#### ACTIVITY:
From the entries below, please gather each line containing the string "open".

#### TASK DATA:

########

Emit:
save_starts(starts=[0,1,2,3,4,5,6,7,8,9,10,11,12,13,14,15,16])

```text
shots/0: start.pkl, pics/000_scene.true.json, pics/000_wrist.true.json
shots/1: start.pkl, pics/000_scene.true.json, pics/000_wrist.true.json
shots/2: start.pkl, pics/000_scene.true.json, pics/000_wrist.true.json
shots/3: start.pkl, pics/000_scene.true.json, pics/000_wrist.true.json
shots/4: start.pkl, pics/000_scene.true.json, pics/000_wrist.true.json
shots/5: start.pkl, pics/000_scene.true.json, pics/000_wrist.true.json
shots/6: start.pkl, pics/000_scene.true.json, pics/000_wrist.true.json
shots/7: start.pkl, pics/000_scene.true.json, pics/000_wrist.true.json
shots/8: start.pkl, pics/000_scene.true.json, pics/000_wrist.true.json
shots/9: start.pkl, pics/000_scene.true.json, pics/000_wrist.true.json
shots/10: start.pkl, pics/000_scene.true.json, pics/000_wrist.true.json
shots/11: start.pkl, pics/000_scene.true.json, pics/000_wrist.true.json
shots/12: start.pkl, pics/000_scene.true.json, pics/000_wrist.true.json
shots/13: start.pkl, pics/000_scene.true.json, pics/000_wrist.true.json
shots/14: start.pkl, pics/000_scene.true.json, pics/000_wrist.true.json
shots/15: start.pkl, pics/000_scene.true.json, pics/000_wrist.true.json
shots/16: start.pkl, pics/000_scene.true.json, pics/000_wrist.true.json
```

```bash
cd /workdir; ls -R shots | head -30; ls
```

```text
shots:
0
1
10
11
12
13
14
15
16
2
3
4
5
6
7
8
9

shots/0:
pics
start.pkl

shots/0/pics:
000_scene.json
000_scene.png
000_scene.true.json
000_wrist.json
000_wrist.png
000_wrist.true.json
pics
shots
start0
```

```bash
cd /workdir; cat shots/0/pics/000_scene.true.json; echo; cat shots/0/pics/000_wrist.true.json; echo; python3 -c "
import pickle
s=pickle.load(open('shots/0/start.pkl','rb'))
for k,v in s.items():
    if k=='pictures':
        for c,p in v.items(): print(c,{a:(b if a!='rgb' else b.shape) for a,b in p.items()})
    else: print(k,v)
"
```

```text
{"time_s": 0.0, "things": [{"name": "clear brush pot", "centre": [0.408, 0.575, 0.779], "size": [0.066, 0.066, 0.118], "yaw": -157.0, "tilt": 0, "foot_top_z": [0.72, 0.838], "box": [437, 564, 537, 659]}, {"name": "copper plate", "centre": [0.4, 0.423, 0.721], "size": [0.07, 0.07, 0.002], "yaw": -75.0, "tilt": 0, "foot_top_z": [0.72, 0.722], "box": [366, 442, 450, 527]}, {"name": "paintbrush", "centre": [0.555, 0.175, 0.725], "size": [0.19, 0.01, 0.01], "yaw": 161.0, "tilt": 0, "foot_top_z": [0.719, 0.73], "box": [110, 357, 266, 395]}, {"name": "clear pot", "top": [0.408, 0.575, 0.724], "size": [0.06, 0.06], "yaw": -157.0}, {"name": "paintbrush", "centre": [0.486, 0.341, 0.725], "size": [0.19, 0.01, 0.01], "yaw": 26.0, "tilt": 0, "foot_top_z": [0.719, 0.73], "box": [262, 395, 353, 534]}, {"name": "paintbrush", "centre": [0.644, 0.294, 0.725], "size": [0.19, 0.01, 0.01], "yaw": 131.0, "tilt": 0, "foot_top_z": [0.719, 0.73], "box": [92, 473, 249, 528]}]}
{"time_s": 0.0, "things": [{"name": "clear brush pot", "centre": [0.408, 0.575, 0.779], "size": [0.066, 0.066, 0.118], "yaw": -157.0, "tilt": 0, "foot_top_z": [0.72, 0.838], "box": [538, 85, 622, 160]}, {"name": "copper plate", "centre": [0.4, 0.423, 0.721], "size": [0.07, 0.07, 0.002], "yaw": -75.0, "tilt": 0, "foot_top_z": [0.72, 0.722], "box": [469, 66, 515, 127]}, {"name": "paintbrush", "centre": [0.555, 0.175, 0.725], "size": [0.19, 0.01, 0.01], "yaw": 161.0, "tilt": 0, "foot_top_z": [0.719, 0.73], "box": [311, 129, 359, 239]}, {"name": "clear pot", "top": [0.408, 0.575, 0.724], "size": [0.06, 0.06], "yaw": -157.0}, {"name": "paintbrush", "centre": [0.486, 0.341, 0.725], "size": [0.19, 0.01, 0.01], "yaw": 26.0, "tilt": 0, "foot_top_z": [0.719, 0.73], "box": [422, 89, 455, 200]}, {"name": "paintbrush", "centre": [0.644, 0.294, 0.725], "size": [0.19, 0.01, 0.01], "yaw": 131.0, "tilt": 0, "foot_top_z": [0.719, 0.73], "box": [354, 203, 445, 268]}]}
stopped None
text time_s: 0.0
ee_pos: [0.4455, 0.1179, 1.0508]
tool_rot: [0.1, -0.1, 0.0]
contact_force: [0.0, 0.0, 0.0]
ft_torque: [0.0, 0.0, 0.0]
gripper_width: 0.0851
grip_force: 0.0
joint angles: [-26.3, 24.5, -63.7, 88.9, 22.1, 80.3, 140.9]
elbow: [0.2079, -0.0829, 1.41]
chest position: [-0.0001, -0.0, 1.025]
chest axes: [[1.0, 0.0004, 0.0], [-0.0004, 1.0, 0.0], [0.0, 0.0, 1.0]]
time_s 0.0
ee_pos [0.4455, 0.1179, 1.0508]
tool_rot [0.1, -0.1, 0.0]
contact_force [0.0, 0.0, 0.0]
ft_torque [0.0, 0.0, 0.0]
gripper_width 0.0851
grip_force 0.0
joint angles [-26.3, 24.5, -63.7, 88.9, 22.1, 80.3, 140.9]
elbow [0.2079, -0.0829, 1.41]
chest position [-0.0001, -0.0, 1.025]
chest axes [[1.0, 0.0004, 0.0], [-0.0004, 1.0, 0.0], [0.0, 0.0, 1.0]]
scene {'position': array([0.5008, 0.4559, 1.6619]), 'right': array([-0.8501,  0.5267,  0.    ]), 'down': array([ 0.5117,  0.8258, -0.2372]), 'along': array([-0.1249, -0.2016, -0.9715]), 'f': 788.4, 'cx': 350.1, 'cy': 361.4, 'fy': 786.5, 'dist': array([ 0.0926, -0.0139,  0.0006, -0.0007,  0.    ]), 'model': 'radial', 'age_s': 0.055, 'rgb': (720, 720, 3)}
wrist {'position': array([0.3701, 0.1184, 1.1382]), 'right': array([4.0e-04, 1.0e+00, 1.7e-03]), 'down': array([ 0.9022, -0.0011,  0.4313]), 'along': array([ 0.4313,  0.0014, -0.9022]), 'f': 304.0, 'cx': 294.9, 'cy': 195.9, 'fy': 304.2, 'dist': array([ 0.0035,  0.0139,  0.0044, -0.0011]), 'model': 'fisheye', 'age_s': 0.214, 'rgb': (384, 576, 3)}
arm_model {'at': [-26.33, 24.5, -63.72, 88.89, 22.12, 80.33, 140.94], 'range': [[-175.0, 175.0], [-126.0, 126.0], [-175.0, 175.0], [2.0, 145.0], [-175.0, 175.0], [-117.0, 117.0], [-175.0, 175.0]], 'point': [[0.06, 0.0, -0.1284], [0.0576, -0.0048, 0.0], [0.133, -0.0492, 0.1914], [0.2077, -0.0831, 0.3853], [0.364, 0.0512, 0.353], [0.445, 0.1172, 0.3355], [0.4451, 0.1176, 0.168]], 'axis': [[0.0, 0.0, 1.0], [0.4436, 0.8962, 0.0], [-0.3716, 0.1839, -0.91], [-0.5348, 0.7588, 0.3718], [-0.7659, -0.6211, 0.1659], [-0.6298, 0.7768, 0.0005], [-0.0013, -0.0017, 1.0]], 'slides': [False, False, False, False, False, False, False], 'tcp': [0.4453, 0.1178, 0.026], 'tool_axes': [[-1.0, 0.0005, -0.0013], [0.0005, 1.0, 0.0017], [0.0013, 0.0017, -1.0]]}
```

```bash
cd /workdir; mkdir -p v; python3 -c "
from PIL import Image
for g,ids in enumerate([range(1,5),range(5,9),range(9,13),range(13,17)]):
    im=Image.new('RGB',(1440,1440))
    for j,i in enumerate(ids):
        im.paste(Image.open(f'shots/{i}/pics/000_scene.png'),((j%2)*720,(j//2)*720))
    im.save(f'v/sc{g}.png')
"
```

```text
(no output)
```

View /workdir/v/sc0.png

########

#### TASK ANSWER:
s=pickle.load(open('shots/0/start.pkl','rb'))
        im.paste(Image.open(f'shots/{i}/pics/000_scene.png'),((j%2)*720,(j//2)*720))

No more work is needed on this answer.